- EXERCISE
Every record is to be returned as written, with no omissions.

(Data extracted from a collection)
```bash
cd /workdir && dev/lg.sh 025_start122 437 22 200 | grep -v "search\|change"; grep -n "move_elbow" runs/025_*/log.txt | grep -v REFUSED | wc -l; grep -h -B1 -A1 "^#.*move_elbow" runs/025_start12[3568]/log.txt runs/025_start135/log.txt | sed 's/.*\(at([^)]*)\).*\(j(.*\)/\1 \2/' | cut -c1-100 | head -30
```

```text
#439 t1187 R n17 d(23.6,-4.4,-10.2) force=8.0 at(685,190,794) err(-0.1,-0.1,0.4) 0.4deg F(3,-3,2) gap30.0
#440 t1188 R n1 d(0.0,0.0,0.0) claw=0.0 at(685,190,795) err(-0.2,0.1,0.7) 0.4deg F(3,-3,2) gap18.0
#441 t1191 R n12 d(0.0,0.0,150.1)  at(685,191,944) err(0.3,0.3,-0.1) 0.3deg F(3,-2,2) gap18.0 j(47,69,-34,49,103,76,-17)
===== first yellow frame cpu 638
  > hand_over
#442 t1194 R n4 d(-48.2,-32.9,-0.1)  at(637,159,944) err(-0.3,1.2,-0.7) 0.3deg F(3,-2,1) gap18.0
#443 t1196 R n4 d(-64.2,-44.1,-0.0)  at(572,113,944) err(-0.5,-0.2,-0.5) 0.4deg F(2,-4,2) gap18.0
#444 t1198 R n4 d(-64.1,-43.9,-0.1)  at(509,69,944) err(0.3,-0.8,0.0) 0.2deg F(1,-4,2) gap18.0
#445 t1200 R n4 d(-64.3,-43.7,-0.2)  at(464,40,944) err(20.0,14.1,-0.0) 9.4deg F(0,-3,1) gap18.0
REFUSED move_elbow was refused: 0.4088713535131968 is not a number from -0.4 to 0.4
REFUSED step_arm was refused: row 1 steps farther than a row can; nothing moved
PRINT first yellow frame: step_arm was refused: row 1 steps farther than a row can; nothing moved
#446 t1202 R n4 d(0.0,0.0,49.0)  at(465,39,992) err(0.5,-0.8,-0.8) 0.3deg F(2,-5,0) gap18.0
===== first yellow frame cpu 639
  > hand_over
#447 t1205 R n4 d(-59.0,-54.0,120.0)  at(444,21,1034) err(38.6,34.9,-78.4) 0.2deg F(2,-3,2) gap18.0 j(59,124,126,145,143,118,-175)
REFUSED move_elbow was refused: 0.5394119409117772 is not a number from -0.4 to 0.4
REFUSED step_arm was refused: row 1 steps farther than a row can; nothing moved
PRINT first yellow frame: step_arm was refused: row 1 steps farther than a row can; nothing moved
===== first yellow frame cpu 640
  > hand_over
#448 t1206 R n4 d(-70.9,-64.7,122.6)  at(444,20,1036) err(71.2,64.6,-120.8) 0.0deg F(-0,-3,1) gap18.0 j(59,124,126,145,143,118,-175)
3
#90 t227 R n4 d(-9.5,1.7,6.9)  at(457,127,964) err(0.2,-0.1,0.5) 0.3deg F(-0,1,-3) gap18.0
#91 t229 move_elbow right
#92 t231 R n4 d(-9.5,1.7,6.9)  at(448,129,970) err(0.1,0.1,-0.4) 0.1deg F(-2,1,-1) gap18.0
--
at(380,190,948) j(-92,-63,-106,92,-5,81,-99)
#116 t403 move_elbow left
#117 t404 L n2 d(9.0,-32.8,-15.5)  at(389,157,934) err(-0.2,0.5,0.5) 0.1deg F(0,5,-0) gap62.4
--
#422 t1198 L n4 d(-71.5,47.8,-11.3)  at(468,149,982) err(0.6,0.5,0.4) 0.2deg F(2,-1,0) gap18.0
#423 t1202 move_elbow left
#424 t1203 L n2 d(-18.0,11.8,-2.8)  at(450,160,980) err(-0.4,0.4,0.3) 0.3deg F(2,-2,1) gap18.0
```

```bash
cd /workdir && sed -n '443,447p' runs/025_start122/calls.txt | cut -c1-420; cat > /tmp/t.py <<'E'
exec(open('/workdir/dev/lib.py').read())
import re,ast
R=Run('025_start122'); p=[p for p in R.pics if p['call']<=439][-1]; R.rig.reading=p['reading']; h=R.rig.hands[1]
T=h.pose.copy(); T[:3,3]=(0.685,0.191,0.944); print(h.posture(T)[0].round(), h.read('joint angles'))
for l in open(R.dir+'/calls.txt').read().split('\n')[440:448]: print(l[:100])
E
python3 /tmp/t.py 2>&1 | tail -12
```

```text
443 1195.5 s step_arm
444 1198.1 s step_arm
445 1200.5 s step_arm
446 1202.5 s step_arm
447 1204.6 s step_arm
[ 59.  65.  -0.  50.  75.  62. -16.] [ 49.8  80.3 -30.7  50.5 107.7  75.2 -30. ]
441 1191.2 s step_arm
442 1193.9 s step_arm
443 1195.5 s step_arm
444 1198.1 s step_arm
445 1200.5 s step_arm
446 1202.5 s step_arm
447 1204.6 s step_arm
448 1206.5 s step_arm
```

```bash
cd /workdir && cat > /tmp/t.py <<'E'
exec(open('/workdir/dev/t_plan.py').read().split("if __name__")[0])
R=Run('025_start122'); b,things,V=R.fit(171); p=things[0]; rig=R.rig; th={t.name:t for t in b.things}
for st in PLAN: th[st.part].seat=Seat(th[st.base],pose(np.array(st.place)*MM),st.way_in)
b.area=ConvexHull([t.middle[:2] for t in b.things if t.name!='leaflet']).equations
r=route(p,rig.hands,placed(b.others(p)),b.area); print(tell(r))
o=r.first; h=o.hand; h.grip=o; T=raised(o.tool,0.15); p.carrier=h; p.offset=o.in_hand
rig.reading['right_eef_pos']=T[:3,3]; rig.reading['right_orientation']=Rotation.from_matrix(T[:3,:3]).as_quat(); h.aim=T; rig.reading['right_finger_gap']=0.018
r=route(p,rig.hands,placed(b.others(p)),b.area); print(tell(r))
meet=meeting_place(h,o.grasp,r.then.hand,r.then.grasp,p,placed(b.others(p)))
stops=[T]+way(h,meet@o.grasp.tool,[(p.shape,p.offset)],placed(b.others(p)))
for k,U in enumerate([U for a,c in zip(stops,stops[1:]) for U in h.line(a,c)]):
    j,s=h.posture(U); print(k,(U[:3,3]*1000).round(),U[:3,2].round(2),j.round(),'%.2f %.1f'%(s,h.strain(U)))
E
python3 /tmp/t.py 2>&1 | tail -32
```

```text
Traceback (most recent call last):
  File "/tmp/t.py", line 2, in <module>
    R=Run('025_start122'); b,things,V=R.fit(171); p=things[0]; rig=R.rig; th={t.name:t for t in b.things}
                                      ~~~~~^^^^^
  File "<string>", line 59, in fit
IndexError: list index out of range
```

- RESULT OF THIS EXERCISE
```bash
cd /workdir && dev/lg.sh 025_start122 437 22 200 | grep -v "search\|change"; grep -n "move_elbow" runs/025_*/log.txt | grep -v REFUSED | wc -l; grep -h -B1 -A1 "^#.*move_elbow" runs/025_start12[3568]/log.txt runs/025_start135/log.txt | sed 's/.*\(at([^)]*)\).*\(j(.*\)/\1 \2/' | cut -c1-100 | head -30
```

```text
#439 t1187 R n17 d(23.6,-4.4,-10.2) force=8.0 at(685,190,794) err(-0.1,-0.1,0.4) 0.4deg F(3,-3,2) gap30.0
#440 t1188 R n1 d(0.0,0.0,0.0) claw=0.0 at(685,190,795) err(-0.2,0.1,0.7) 0.4deg F(3,-3,2) gap18.0
#441 t1191 R n12 d(0.0,0.0,150.1)  at(685,191,944) err(0.3,0.3,-0.1) 0.3deg F(3,-2,2) gap18.0 j(47,69,-34,49,103,76,-17)
===== first yellow frame cpu 638
  > hand_over
#442 t1194 R n4 d(-48.2,-32.9,-0.1)  at(637,159,944) err(-0.3,1.2,-0.7) 0.3deg F(3,-2,1) gap18.0
#443 t1196 R n4 d(-64.2,-44.1,-0.0)  at(572,113,944) err(-0.5,-0.2,-0.5) 0.4deg F(2,-4,2) gap18.0
#444 t1198 R n4 d(-64.1,-43.9,-0.1)  at(509,69,944) err(0.3,-0.8,0.0) 0.2deg F(1,-4,2) gap18.0
#445 t1200 R n4 d(-64.3,-43.7,-0.2)  at(464,40,944) err(20.0,14.1,-0.0) 9.4deg F(0,-3,1) gap18.0
REFUSED move_elbow was refused: 0.4088713535131968 is not a number from -0.4 to 0.4
REFUSED step_arm was refused: row 1 steps farther than a row can; nothing moved
PRINT first yellow frame: step_arm was refused: row 1 steps farther than a row can; nothing moved
#446 t1202 R n4 d(0.0,0.0,49.0)  at(465,39,992) err(0.5,-0.8,-0.8) 0.3deg F(2,-5,0) gap18.0
===== first yellow frame cpu 639
  > hand_over
#447 t1205 R n4 d(-59.0,-54.0,120.0)  at(444,21,1034) err(38.6,34.9,-78.4) 0.2deg F(2,-3,2) gap18.0 j(59,124,126,145,143,118,-175)
REFUSED move_elbow was refused: 0.5394119409117772 is not a number from -0.4 to 0.4
REFUSED step_arm was refused: row 1 steps farther than a row can; nothing moved
PRINT first yellow frame: step_arm was refused: row 1 steps farther than a row can; nothing moved
===== first yellow frame cpu 640
  > hand_over
#448 t1206 R n4 d(-70.9,-64.7,122.6)  at(444,20,1036) err(71.2,64.6,-120.8) 0.0deg F(-0,-3,1) gap18.0 j(59,124,126,145,143,118,-175)
3
#90 t227 R n4 d(-9.5,1.7,6.9)  at(457,127,964) err(0.2,-0.1,0.5) 0.3deg F(-0,1,-3) gap18.0
#91 t229 move_elbow right
#92 t231 R n4 d(-9.5,1.7,6.9)  at(448,129,970) err(0.1,0.1,-0.4) 0.1deg F(-2,1,-1) gap18.0
--
at(380,190,948) j(-92,-63,-106,92,-5,81,-99)
#116 t403 move_elbow left
#117 t404 L n2 d(9.0,-32.8,-15.5)  at(389,157,934) err(-0.2,0.5,0.5) 0.1deg F(0,5,-0) gap62.4
--
#422 t1198 L n4 d(-71.5,47.8,-11.3)  at(468,149,982) err(0.6,0.5,0.4) 0.2deg F(2,-1,0) gap18.0
#423 t1202 move_elbow left
#424 t1203 L n2 d(-18.0,11.8,-2.8)  at(450,160,980) err(-0.4,0.4,0.3) 0.3deg F(2,-2,1) gap18.0
```

```bash
cd /workdir && sed -n '443,447p' runs/025_start122/calls.txt | cut -c1-420; cat > /tmp/t.py <<'E'
exec(open('/workdir/dev/lib.py').read())
import re,ast
R=Run('025_start122'); p=[p for p in R.pics if p['call']<=439][-1]; R.rig.reading=p['reading']; h=R.rig.hands[1]
T=h.pose.copy(); T[:3,3]=(0.685,0.191,0.944); print(h.posture(T)[0].round(), h.read('joint angles'))
for l in open(R.dir+'/calls.txt').read().split('\n')[440:448]: print(l[:100])
E
python3 /tmp/t.py 2>&1 | tail -12
```

```text
443 1195.5 s step_arm
444 1198.1 s step_arm
445 1200.5 s step_arm
446 1202.5 s step_arm
447 1204.6 s step_arm
[ 59.  65.  -0.  50.  75.  62. -16.] [ 49.8  80.3 -30.7  50.5 107.7  75.2 -30. ]
441 1191.2 s step_arm
442 1193.9 s step_arm
443 1195.5 s step_arm
444 1198.1 s step_arm
445 1200.5 s step_arm
446 1202.5 s step_arm
447 1204.6 s step_arm
448 1206.5 s step_arm
```

```bash
cd /workdir && cat > /tmp/t.py <<'E'
exec(open('/workdir/dev/t_plan.py').read().split("if __name__")[0])
R=Run('025_start122'); b,things,V=R.fit(171); p=things[0]; rig=R.rig; th={t.name:t for t in b.things}
for st in PLAN: th[st.part].seat=Seat(th[st.base],pose(np.array(st.place)*MM),st.way_in)
b.area=ConvexHull([t.middle[:2] for t in b.things if t.name!='leaflet']).equations
r=route(p,rig.hands,placed(b.others(p)),b.area); print(tell(r))
o=r.first; h=o.hand; h.grip=o; T=raised(o.tool,0.15); p.carrier=h; p.offset=o.in_hand
rig.reading['right_eef_pos']=T[:3,3]; rig.reading['right_orientation']=Rotation.from_matrix(T[:3,:3]).as_quat(); h.aim=T; rig.reading['right_finger_gap']=0.018
r=route(p,rig.hands,placed(b.others(p)),b.area); print(tell(r))
meet=meeting_place(h,o.grasp,r.then.hand,r.then.grasp,p,placed(b.others(p)))
stops=[T]+way(h,meet@o.grasp.tool,[(p.shape,p.offset)],placed(b.others(p)))
for k,U in enumerate([U for a,c in zip(stops,stops[1:]) for U in h.line(a,c)]):
    j,s=h.posture(U); print(k,(U[:3,3]*1000).round(),U[:3,2].round(2),j.round(),'%.2f %.1f'%(s,h.strain(U)))
E
python3 /tmp/t.py 2>&1 | tail -32
```

```text
Traceback (most recent call last):
  File "/tmp/t.py", line 2, in <module>
    R=Run('025_start122'); b,things,V=R.fit(171); p=things[0]; rig=R.rig; th={t.name:t for t in b.things}
                                      ~~~~~^^^^^
  File "<string>", line 59, in fit
IndexError: list index out of range
```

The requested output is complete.